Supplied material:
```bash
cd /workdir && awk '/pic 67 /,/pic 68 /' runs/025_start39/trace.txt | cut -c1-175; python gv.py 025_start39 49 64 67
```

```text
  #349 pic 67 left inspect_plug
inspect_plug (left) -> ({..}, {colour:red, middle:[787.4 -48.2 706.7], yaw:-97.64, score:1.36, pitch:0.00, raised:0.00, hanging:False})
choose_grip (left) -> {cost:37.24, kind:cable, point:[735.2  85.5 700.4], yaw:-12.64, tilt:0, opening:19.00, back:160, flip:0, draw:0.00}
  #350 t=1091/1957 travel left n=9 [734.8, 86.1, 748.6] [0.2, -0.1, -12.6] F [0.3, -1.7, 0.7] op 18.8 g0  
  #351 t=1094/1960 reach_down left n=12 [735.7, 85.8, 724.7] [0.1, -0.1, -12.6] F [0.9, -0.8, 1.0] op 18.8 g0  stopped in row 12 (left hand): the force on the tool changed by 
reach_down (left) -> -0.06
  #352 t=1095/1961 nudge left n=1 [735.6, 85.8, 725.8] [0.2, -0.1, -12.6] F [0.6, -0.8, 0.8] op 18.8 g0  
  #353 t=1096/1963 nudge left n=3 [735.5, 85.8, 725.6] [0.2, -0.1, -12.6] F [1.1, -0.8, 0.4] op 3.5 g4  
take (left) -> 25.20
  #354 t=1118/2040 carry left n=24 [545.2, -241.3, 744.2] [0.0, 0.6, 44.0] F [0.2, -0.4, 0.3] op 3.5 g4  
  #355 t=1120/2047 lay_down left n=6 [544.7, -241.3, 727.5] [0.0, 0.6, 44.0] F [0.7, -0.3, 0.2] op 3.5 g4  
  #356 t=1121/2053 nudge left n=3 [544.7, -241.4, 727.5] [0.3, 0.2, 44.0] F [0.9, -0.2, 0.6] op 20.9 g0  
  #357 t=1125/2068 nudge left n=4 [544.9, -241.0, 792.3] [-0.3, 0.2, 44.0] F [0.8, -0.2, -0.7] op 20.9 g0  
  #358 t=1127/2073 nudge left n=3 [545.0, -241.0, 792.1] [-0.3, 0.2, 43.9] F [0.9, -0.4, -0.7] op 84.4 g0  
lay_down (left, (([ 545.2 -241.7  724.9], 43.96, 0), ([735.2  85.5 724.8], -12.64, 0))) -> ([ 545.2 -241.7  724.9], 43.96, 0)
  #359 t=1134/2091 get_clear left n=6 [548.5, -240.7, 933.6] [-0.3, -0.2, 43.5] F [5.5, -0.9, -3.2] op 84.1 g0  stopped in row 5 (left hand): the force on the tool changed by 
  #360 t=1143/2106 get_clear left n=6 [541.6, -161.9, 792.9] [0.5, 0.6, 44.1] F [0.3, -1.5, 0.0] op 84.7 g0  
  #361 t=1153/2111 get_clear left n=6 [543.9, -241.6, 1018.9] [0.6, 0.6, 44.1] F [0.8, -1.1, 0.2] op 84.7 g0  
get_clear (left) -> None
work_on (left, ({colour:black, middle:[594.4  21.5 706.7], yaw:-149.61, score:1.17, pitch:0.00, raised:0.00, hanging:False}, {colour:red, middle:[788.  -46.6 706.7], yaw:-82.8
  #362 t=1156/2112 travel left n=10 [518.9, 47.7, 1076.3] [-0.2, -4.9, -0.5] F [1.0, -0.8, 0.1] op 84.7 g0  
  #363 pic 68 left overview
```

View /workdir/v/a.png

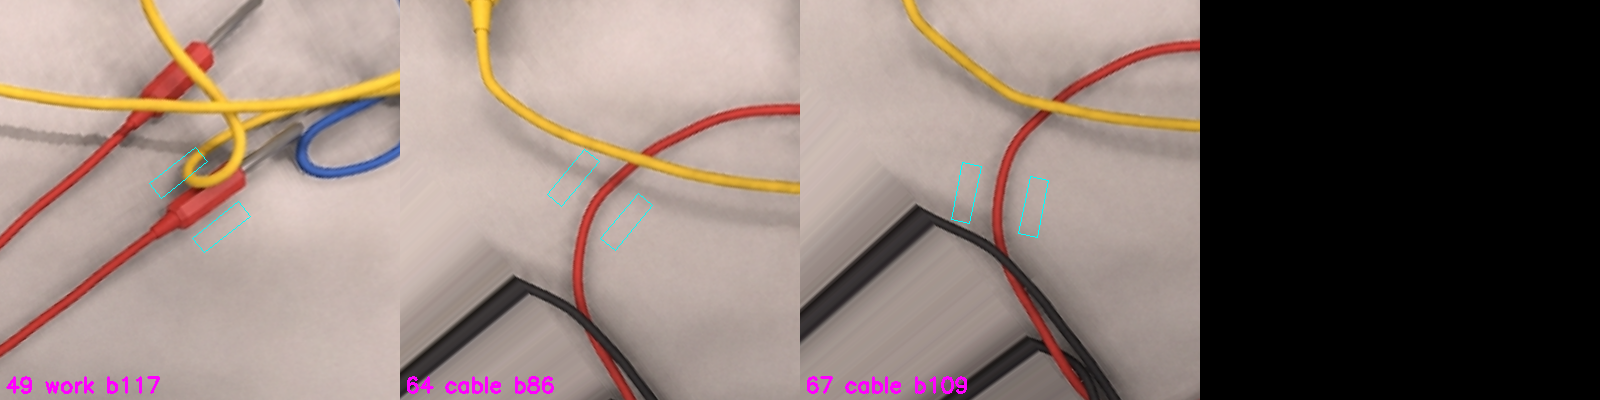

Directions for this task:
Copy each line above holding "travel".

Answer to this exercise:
  #350 t=1091/1957 travel left n=9 [734.8, 86.1, 748.6] [0.2, -0.1, -12.6] F [0.3, -1.7, 0.7] op 18.8 g0  
  #362 t=1156/2112 travel left n=10 [518.9, 47.7, 1076.3] [-0.2, -4.9, -0.5] F [1.0, -0.8, 0.1] op 84.7 g0  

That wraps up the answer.